Paraná desponta como novo polo de etanol de milho e projeta salto de 71% na produção
Estado amplia investimentos no setor e mira protagonismo nacional na produção de biocombustíveis
O Paraná começa a ganhar destaque no cenário nacional como novo polo de produção de etanol de milho, impulsionado pelo avanço dos investimentos no setor e pela forte expansão prevista para os próximos ciclos produtivos. Segundo dados divulgados nesta quinta-feira (14) pelo Boletim Conjuntural do Departamento de Economia Rural (Deral), vinculado à Secretaria de Estado da Agricultura e do Abastecimento (Seab), a produção paranaense deverá crescer 71,1% entre os ciclos 2025/26 e 2026/27.
A estimativa aponta que a produção estadual de etanol de milho passará de 18,436 milhões de litros para 31,535 milhões de litros, consolidando uma nova frente de expansão no agronegócio do Estado.
No cenário nacional, a expectativa também é de crescimento. A produção brasileira total de etanol — somando cana-de-açúcar e milho — deverá atingir 40,69 bilhões de litros, volume 8,5% superior ao registrado no ciclo anterior. O principal motor desse avanço é justamente o etanol produzido a partir do milho, que já representa 28% da oferta total do País, ante apenas 9% registrados na safra 2020/21.
Apesar do crescimento acelerado, o Paraná ainda está em fase de consolidação desse segmento.
Segundo os técnicos do Deral, o Estado ainda não possui um polo consolidado de etanol de milho, mas os investimentos em andamento indicam que, nos próximos anos, poderá ocupar posição de destaque entre os maiores produtores nacionais.
Enquanto o etanol de milho avança, a produção paranaense de etanol derivado da cana-de-açúcar deverá registrar leve retração. A estimativa para o atual ciclo é de 1,18 bilhão de litros, redução de 2,2% em relação ao período anterior.
Leite tem valorização e produtores ganham fôlego
O boletim também destaca um cenário mais favorável para os produtores de leite no Paraná. Na primeira semana de maio, o preço pago ao produtor registrou alta de 5,2%, chegando a R$ 2,56 por litro.
De acordo com a análise do Deral, o aumento está ligado ao período de menor captação leiteira, além do encarecimento da alimentação do rebanho, fatores que reduziram a oferta às indústrias e pressionaram os preços para cima.
Apesar da melhora na rentabilidade, o setor segue atento ao avanço das importações de lácteos.

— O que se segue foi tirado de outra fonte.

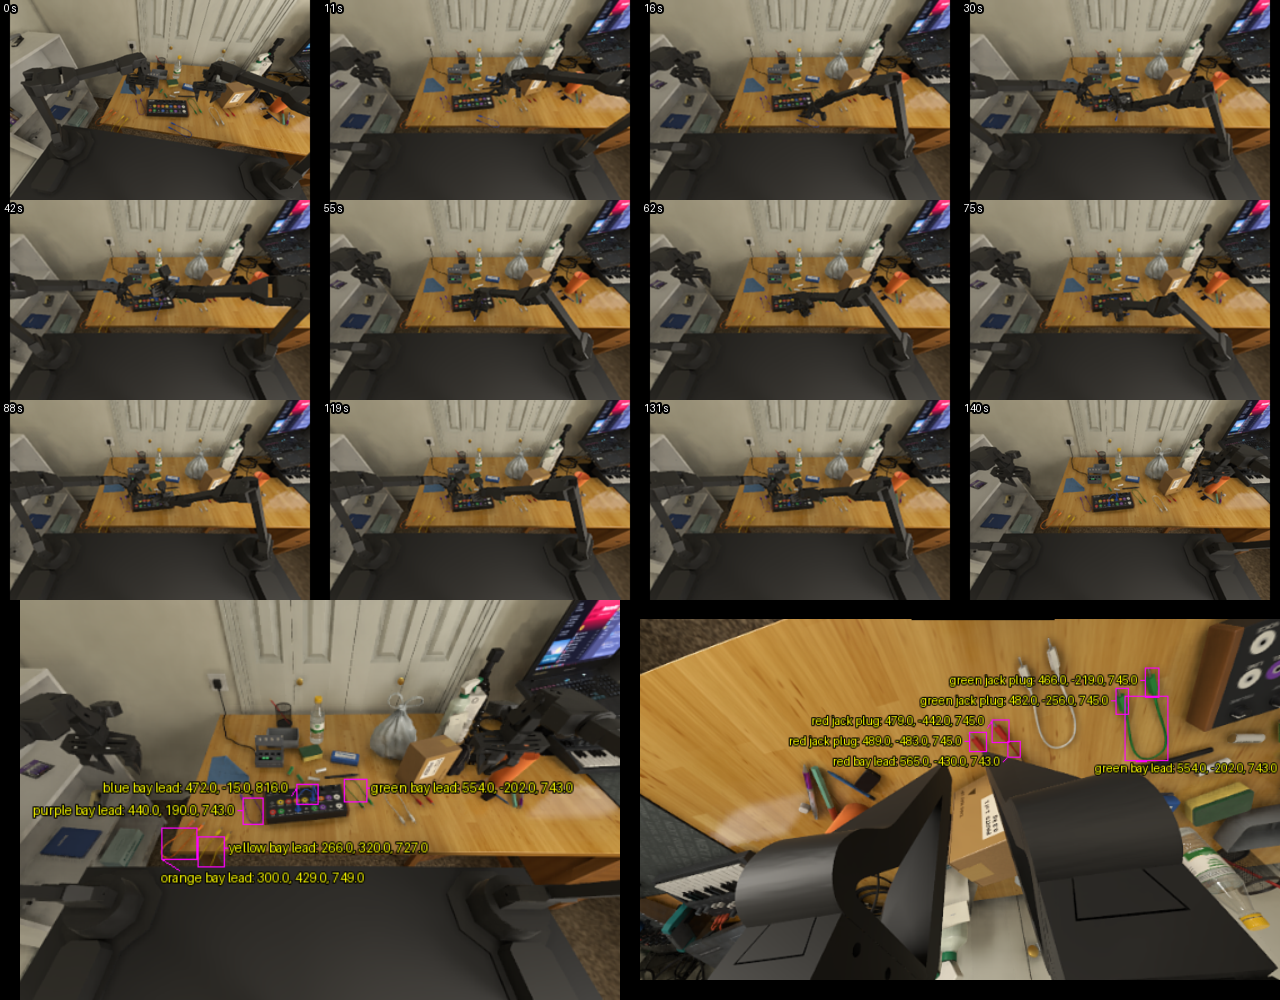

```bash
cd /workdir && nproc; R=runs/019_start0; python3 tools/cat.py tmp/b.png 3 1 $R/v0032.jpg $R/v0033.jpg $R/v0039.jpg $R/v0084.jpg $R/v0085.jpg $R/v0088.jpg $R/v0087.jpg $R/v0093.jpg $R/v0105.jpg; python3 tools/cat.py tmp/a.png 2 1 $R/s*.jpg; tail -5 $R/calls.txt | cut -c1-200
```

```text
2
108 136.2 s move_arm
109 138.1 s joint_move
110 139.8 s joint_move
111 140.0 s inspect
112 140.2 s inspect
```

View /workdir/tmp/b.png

No primeiro trimestre de 2026, as compras externas cresceram 26,5%, ampliando a concorrência de produtos importados com preços mais competitivos.
Milho resiste ao frio e geadas não causam prejuízos
Outro dado positivo do agronegócio paranaense envolve a safra de milho. Segundo o Deral, as geadas isoladas registradas recentemente no Sul do Estado não causaram danos às lavouras.
Atualmente, 96% da área plantada permanece em desenvolvimento, e o risco de perdas segue reduzido diante da previsão de chuvas e temperaturas estáveis para a segunda quinzena de maio.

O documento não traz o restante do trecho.